Nova Jerusalém, Ferdinand I(1015-1065)
Quando nos deparamos com alguns textos bíblicos que fazem contraste entre o velho e o novo, verificamos que o novo sempre prevalece sobre o velho. Desde as palavras dos profetas antigos até o Apocalipse, passando por Jesus e por Paulo, toda esperança está no novo, e assim, o velho é rejeitado. Por que será que estes autores da Bíblia fazem isso? Será que só o novo é que serve? Será que Deus é o Deus do novo? Por que eles exigem tudo novo: o novo nascimento, a nova pessoa, o novo coração, a nova aliança, o novo céu e a nova terra? É bem certo que eles não olhavam o novo e o velho como nós. Nós
sempre anunciamos o novo como sendo um estágio mais avançado do que o velho simplesmente porque é novo. Para nós, o novo por ser novo é melhor, tem mais tecnologia e está mais perto da perfeição. Esta é a nossa crença e esperança: o novo é o aperfeiçoamento do velho. Mas para os antigos não era assim. Para Isaías o velho era aquilo que deveria desaparecer. O velho é aquilo que não deve ser mais lembrado, e este é o destino de tudo o que é criado, desde as estrelas até o ínfimo ser, das nações até os indivíduos, tanto os céus quanto a terra. Quando o novo chega, o que é velho tem que desaparecer. Isaías diz: Não vos lembreis das coisas passados, nem considereis as antigas. Paulo fala a mesma coisa: Esquecendo-me do que para trás fica. Para estes autores o novo não é um aperfeiçoamento nem um melhoramento do velho, mas sim aquilo que nasce da morte do velho. Não é o velho que cria o novo, o que cria o novo está além do velho e também está além do novo. O que cria o novo é o Eterno. Os profetas não somente anunciavam o novo, mas desafiavam o povo descobri-lo. Eis que faço coisa nova, que está saindo à luz; porventura, não o percebeis? Boa pergunta essa. O que Isaías poderia estar sugerindo com ela?
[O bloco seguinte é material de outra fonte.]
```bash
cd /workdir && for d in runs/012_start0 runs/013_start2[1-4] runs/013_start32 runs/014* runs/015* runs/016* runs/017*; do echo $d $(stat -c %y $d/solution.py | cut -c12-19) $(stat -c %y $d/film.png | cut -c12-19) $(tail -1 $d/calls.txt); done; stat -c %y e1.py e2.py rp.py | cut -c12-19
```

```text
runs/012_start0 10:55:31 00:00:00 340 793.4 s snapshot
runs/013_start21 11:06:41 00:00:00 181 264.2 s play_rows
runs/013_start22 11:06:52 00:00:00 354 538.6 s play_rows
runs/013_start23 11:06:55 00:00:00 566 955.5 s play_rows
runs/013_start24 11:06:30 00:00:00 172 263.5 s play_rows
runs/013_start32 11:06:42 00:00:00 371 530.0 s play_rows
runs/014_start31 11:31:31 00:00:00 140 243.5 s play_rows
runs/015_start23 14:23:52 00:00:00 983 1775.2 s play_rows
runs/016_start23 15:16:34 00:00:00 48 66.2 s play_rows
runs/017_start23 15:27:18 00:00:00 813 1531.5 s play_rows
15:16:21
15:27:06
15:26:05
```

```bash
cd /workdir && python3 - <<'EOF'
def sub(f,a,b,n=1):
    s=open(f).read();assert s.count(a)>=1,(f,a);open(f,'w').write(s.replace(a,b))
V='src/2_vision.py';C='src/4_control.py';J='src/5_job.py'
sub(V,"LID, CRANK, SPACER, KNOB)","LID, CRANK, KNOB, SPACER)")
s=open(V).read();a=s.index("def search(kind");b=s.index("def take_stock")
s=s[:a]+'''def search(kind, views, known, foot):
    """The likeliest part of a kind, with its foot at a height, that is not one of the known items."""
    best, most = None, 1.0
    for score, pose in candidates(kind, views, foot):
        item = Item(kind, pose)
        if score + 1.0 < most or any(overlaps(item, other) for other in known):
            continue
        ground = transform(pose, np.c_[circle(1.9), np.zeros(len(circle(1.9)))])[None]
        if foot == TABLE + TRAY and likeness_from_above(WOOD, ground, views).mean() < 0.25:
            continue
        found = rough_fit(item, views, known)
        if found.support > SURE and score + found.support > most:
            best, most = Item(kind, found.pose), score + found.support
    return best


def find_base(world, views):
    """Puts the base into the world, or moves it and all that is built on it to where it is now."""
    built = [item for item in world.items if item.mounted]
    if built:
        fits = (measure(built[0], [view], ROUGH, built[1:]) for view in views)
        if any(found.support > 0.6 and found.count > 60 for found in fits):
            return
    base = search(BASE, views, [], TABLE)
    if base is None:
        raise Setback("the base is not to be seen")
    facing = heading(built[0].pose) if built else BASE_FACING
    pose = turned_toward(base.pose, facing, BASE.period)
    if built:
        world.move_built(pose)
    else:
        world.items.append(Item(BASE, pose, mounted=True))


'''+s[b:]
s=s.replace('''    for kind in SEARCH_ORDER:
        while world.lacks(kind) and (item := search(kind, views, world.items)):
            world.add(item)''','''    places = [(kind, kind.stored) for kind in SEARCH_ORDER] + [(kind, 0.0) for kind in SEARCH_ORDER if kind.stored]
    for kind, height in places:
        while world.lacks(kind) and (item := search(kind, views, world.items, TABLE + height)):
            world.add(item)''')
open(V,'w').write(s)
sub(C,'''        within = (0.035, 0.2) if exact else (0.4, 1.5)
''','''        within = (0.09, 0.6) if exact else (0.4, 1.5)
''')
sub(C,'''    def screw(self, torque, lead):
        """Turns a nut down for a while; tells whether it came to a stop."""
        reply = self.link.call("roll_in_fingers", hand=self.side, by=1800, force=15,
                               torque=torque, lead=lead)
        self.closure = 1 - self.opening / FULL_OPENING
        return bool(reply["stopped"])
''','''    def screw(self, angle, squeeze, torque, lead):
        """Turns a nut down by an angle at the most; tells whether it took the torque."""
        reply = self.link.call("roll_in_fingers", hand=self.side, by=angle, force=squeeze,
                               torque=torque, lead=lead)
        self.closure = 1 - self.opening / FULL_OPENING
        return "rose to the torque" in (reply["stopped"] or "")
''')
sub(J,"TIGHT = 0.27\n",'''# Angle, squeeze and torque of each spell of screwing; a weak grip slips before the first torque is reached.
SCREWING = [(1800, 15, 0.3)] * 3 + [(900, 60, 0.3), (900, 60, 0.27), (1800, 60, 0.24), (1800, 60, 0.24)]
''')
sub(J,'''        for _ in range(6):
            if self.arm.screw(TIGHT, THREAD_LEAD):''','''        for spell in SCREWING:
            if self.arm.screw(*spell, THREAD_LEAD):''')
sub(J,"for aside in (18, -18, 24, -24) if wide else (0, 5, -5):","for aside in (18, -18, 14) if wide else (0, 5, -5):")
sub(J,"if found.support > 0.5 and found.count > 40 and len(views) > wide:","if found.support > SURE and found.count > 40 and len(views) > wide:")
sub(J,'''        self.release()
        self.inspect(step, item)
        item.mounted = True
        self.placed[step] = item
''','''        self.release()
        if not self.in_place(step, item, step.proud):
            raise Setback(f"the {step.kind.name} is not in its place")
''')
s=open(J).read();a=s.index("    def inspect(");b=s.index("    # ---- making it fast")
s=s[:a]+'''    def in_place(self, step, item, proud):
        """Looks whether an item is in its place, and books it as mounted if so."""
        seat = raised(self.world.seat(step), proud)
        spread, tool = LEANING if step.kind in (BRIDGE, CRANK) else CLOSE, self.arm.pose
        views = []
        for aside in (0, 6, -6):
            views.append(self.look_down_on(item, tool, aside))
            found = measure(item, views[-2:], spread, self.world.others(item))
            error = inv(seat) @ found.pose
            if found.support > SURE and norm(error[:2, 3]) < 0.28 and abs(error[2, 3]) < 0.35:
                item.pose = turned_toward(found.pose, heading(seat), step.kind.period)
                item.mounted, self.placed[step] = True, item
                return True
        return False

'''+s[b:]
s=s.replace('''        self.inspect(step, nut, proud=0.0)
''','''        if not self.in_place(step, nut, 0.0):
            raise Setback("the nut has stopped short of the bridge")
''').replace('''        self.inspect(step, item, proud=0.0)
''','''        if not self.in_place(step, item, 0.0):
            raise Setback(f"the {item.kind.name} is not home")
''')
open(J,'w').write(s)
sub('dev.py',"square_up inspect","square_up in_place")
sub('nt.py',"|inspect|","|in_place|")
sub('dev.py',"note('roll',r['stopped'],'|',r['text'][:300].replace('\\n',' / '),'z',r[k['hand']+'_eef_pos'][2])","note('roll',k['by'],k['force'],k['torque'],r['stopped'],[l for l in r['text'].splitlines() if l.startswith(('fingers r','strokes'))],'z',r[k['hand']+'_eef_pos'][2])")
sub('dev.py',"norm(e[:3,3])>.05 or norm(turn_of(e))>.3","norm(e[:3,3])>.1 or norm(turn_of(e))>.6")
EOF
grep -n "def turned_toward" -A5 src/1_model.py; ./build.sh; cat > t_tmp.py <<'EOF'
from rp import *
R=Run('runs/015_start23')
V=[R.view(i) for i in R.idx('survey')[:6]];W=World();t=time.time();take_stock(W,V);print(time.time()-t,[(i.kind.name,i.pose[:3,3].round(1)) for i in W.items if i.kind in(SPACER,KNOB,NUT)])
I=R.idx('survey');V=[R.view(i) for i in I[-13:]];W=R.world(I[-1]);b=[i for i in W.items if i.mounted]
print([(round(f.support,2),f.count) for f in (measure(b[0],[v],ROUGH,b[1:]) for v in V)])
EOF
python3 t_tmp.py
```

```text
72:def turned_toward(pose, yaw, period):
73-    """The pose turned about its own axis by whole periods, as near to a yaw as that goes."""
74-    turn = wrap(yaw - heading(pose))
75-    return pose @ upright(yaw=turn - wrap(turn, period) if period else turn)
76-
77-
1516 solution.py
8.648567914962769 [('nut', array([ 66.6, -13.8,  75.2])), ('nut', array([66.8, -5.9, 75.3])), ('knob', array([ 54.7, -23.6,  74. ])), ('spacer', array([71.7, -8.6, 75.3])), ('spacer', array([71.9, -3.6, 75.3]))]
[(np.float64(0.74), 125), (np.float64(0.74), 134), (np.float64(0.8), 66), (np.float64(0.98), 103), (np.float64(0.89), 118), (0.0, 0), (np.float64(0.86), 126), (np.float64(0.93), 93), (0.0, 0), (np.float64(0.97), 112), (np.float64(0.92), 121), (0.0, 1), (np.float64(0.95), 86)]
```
Primeiramente quer dizer que o novo aparece onde e quando Deus quer. Como gostaríamos que fosse criação nossa, não é mesmo? Como gostaríamos de inventar, de planejar, de criar e de impor o novo? Mas não é assim. Nós apenas podemos perceber e constatar que nada nos surpreende mais do que a chegada do novo. E não posso ver o novo a distancia e nem crescendo. Eu não posso premeditá-lo em minha mente, mas por um milagre, o novo nasce justamente quando eu menos espero. Durante anos da minha vida eu tentei ser aceito por Deus, mas um dia eu descobri que eu já era aceito muito antes do que eu imaginava. Na hora do meu maior desespero, da minha maior angústia, quando penso que cheguei ao fim, eu percebo que sou aceito como estou. Acontece quando o velho em mim é intolerável, quando eu já não aguento mais e não vejo nenhuma saída é que o novo vem. É o milagre da graça, não posso forçá-la, somente recebê-la.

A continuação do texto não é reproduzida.